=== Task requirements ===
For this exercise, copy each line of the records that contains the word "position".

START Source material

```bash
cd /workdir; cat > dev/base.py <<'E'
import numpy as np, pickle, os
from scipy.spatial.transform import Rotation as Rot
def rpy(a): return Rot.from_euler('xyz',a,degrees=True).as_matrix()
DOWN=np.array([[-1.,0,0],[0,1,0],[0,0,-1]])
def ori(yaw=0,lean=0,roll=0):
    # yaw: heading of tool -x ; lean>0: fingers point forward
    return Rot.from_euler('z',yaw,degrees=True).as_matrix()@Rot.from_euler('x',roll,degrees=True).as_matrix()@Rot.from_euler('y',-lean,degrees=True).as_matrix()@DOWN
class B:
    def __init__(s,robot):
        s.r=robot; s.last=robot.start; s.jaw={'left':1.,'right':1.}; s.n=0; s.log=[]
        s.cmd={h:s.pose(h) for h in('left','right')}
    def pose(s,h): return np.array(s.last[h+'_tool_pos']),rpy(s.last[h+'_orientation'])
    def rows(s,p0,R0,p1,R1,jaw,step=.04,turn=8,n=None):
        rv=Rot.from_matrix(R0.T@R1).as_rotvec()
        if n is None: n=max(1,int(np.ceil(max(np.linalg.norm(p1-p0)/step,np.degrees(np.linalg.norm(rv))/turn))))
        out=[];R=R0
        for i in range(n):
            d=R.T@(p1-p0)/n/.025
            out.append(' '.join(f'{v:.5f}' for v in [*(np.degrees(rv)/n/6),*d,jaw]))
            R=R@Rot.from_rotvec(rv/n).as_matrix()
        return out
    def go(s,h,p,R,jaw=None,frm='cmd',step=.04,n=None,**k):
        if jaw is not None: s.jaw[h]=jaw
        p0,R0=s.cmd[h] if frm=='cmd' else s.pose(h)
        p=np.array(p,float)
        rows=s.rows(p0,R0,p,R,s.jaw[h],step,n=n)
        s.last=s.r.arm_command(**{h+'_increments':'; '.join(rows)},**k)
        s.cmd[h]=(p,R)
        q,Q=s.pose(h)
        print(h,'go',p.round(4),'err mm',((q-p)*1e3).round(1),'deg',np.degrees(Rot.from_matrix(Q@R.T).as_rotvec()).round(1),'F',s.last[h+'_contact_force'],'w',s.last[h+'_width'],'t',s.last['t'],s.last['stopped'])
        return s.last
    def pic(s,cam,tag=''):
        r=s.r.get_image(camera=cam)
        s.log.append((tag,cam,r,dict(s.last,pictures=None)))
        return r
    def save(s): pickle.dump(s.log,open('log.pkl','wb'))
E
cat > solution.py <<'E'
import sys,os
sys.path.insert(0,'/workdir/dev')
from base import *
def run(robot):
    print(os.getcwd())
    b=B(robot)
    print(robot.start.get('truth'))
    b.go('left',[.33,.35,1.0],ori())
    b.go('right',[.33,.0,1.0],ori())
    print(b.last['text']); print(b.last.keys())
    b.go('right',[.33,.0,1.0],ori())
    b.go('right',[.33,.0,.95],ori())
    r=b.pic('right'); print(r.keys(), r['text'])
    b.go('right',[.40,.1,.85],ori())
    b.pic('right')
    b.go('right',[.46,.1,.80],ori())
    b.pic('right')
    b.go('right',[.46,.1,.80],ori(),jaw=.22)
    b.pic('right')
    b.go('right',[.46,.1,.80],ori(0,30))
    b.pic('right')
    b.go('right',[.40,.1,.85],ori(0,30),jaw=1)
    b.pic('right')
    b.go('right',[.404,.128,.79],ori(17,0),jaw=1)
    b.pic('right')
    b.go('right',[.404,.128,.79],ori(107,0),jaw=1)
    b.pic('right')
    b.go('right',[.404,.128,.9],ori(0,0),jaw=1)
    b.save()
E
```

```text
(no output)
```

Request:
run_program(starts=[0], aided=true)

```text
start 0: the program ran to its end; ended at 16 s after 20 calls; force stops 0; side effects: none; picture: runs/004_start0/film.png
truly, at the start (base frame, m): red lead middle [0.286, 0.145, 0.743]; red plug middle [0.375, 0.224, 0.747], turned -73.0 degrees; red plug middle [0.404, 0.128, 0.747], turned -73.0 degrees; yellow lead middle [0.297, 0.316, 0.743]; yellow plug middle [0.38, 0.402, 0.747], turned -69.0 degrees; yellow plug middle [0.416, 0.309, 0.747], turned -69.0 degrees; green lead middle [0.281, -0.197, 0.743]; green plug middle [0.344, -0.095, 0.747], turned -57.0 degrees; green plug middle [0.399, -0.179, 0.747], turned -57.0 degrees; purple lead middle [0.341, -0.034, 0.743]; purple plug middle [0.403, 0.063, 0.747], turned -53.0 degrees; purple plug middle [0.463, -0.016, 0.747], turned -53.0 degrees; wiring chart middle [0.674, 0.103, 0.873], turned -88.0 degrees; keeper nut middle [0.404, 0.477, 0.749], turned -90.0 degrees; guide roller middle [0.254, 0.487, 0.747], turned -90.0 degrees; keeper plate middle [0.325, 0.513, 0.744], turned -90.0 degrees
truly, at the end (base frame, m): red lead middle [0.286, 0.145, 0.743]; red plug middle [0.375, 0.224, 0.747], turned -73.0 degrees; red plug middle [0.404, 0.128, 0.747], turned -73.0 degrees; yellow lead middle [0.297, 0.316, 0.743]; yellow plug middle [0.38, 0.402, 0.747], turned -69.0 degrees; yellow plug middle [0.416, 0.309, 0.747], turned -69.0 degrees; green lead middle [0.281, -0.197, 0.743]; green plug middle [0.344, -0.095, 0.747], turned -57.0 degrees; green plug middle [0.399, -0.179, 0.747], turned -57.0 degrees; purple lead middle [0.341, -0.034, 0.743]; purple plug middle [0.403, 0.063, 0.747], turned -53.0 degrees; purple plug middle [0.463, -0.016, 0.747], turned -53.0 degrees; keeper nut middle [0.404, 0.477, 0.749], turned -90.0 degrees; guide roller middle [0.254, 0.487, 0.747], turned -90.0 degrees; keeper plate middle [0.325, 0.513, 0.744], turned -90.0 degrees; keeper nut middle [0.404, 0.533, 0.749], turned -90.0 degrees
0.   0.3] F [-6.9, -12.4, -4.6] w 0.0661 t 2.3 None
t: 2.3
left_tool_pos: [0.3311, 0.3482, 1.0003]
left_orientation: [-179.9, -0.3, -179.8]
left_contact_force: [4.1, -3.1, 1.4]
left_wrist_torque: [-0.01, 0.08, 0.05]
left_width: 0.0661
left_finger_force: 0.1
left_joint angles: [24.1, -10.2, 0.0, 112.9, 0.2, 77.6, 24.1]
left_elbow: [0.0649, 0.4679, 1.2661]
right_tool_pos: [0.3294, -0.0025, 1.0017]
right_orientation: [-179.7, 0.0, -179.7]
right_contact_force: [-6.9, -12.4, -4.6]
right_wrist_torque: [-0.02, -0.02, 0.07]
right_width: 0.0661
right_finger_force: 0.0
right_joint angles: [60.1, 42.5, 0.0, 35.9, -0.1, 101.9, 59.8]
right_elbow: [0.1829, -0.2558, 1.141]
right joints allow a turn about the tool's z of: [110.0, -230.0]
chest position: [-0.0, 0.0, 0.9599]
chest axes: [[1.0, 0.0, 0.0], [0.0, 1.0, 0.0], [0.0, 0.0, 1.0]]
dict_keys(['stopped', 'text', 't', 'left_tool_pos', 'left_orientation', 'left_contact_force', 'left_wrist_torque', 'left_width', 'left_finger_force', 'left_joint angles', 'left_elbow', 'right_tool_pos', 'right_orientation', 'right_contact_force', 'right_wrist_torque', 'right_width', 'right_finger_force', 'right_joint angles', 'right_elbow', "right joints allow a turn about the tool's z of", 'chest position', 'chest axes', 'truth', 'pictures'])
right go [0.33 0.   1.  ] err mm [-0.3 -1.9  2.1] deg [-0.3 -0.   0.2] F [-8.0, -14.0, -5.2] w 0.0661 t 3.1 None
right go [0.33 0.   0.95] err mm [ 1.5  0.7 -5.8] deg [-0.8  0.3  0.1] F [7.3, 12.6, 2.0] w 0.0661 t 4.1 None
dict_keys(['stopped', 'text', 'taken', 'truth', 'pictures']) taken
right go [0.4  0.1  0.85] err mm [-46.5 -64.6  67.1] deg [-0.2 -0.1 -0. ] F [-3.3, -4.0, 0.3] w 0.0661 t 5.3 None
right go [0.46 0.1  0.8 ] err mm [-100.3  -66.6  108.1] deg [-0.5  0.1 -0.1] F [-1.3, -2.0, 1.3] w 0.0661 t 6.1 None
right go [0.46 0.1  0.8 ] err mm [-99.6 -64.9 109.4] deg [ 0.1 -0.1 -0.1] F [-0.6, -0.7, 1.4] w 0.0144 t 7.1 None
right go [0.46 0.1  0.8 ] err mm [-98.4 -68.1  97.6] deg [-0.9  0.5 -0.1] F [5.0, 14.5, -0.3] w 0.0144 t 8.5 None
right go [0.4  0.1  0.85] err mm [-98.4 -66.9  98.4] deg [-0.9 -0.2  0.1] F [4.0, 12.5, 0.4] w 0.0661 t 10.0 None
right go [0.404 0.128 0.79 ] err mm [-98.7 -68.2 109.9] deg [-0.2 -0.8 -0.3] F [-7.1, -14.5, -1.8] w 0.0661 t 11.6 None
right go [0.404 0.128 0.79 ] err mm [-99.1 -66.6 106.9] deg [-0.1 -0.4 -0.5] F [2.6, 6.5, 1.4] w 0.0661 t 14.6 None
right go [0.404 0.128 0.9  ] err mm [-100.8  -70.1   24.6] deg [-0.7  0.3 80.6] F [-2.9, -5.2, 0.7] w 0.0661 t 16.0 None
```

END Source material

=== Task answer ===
chest position: [-0.0, 0.0, 0.9599]
dict_keys(['stopped', 'text', 't', 'left_tool_pos', 'left_orientation', 'left_contact_force', 'left_wrist_torque', 'left_width', 'left_finger_force', 'left_joint angles', 'left_elbow', 'right_tool_pos', 'right_orientation', 'right_contact_force', 'right_wrist_torque', 'right_width', 'right_finger_force', 'right_joint angles', 'right_elbow', "right joints allow a turn about the tool's z of", 'chest position', 'chest axes', 'truth', 'pictures'])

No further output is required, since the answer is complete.